La rentrée du poète
Au cœur de ma Plume, mon âme est pierre en eau
Prête-moi ta lune, pour décrire le lieu
Ma planète est morte, je n’ai plus le feu.
Découvre-moi ta peur, pour l’amour des cieux.
On chercha remède, et y trouva sa flamme.
En sa blême et pâle idole, il s’était perdu au jeu.
Quand le temps aride est sujet à vents tumultueux,
La plume est rêche et marque le pas dans les dédalles du présent.
L’automne bientôt frappera à notre porte,
et la vie reprendra comme si de rien n’était,
le monde face au précipice.
Le précis qui fait tant défaut en la générale indifférence
Sans croyance ni croissance,
Les corbeaux toujours aussi avides en face et phase
en leur discours sa portée et ses leurres âpres
En qui plus personne ne croit mais court toujours après.
Comme la carotte du bonheur qui fout le camp.
L’encre tarie du poète ne se remarque plus,
Ne marque plus de son estampe
La mémoire de ses cahiers non écrits de la vie.
Cet été, j’ai vu mes rêves s’envoler en fumée
Les espaces de liberté se réduire à peau de chagrin
La répression s’offrir le scalpe des derniers parias de la culture innée
Sous le sombre prétexte de menace terroriste estropiant le larbin.
J’ai vu la créance menacer d’explosion le système de l’économie bancale en ses torts
Au chevet de laquelle plus personne ne s’attarde sauf les vautours qui soupèsent l’or
J’ai vu les girouettes de la politique perdre complètement le nord
Alors qu’elles ne savaient déjà en quelle direction s’égosiller pour attirer le cheptel aveugle et consentant en son corps
Cet été, j’ai su que le monde avait changé de face
Et se targuait d’offrir un voile en farce
A ceux qui désirent encore s’aventurer au large
Alors qu’on leur prédisait sa fin en les astres
Ce soir, j’ai cru entendre le gémissement de l’ange
Qui s’évertuait à crier au secours hissant drapeau en berne
A s’éprendre des larmes en l’âme de son protégé si sage
Pour éclaircir son horizon bien terne
Demain, plus que jamais, la patience
Sera à la liberté le meilleur allié en son essence
Pour se défaire de la contrainte et de l’abstinence
Pour l’espoir des marionnettes embobinées et réduites au silence.
En l’inconscience et l’aveuglement du pouvoir
Et de l’avidité ruinant l’espoir,
Il y a toujours une lueur qui ne perde éclat et beauté en elle.
Elle s’appelle la conscience universelle et éternelle.
Nul ne sait l’arrêter
Nul ne peut l’ignorer
Nul ne sait sa destinée
Mais on y lit et croit en l’avenir inné!
Philippe Kieffer
PS: la pensée positive a toujours fait avancer l’humanité.
Plus que jamais, l’éveil de la conscience de tout un chacun est de mise, voire requis, afin de faire taire les voix du profit et les voies du mal-être.
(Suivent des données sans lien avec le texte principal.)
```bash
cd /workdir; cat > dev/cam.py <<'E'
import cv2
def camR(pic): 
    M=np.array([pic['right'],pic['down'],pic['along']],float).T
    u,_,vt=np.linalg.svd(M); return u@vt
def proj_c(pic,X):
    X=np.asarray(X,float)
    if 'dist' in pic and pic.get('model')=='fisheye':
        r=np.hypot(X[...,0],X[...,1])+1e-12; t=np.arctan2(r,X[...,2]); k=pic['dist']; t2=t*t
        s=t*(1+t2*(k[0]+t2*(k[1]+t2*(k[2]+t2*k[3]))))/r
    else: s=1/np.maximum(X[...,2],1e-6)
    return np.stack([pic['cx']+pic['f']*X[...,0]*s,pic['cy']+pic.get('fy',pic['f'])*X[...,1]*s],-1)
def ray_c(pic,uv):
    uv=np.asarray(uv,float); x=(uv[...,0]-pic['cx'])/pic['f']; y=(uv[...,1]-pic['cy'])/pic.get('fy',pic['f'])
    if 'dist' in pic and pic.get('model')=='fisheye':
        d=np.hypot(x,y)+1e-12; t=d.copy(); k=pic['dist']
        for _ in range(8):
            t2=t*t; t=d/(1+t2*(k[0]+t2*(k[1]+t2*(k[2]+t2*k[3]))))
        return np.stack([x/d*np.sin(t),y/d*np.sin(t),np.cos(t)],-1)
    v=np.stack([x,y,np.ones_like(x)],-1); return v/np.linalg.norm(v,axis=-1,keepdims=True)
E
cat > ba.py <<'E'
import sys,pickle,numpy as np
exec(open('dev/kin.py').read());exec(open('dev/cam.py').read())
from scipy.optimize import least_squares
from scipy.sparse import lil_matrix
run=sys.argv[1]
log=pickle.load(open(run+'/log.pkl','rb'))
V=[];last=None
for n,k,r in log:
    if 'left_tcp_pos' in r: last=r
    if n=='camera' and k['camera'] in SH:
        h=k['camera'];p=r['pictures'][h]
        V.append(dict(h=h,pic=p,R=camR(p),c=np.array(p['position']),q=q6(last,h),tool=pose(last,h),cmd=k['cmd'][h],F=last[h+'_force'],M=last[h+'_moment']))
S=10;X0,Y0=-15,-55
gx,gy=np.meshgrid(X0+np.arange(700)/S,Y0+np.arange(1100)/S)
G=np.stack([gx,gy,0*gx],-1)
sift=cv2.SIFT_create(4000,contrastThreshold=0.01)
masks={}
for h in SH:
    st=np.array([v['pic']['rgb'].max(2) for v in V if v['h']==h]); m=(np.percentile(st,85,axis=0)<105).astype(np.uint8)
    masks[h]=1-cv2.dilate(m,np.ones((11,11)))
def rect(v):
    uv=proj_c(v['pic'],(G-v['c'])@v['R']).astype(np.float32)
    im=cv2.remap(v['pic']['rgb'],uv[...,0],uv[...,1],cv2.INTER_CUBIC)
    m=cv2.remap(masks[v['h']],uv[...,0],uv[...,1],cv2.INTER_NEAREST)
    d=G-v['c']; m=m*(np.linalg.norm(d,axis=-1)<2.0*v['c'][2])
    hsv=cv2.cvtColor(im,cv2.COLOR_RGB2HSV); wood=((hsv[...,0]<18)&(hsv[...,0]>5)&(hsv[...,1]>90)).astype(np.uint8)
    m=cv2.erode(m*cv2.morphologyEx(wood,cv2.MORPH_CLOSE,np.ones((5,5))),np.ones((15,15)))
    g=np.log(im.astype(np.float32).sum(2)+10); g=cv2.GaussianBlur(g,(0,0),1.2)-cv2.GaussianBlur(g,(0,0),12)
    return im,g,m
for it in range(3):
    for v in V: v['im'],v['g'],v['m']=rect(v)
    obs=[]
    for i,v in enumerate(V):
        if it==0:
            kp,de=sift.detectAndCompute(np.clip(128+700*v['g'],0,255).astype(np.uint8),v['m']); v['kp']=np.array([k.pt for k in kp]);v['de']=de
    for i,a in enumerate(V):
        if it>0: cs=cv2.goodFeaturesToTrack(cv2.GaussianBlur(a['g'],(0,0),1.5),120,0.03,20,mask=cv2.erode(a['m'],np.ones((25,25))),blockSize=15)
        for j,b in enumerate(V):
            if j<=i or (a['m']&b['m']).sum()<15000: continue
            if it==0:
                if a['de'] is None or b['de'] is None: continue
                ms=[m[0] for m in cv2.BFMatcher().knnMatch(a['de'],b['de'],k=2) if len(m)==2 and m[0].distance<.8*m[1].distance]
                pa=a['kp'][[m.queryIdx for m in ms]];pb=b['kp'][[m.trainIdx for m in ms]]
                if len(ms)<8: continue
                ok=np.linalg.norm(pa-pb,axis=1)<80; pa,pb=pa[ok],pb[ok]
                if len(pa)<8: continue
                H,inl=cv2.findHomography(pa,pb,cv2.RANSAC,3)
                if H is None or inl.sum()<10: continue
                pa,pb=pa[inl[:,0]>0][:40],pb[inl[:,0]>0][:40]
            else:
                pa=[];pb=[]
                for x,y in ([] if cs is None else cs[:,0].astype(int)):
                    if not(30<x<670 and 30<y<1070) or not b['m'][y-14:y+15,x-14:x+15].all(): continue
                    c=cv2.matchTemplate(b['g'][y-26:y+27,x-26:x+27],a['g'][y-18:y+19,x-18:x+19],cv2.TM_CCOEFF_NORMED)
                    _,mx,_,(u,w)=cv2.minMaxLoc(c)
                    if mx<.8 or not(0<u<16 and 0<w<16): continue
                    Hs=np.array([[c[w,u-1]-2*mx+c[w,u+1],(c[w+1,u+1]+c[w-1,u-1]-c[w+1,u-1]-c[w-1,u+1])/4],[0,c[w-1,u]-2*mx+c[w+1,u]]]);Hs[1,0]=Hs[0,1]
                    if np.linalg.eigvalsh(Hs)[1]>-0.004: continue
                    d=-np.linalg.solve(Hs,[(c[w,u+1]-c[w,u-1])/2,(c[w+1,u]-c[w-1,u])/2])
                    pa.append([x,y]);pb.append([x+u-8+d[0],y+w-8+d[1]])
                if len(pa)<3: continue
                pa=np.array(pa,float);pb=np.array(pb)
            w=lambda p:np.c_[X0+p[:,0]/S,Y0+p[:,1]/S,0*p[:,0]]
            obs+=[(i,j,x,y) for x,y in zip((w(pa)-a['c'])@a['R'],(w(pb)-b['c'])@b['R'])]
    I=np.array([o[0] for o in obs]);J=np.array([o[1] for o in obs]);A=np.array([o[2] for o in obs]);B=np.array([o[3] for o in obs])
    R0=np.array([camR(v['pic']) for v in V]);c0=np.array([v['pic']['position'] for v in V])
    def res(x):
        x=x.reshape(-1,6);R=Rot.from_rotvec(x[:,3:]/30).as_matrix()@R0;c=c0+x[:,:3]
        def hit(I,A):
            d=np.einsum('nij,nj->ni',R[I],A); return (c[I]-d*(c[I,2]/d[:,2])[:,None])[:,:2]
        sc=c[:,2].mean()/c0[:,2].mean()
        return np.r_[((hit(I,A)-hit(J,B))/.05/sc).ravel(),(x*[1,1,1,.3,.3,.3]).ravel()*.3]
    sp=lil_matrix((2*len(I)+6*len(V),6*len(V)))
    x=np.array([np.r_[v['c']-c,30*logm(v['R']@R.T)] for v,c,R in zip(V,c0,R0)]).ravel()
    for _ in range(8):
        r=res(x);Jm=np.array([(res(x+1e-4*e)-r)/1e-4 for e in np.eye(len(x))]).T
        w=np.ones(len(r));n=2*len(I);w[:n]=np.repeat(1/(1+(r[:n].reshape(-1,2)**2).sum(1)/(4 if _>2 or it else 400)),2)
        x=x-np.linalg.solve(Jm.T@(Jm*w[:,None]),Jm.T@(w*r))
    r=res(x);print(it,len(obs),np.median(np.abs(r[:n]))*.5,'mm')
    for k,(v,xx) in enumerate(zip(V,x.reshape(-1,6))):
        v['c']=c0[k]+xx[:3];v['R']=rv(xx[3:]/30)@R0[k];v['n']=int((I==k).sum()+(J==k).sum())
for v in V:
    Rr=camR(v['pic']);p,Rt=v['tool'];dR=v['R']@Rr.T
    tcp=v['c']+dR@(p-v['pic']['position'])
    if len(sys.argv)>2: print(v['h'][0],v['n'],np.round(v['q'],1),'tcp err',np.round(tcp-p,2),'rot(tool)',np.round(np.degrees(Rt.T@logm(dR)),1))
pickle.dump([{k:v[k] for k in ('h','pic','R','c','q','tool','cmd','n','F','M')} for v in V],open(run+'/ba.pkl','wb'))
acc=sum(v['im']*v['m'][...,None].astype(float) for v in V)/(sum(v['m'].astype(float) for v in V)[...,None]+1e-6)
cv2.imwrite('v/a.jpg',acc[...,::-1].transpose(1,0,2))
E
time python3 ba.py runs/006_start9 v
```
Demain sera lumière, demain sera bonheur, demain sera labeur. Car rien n’est jamais tombé du ciel, rien n’est fortuit, rien est l’antinomie du bien. En l’instant présent, précieux, les graines que l’on sème aujourd’hui sont les récoltes, les arbres, la forêt, l’oxygène et la vie de demain. Je signe aujourd’hui et persisterai toujours en cette foi!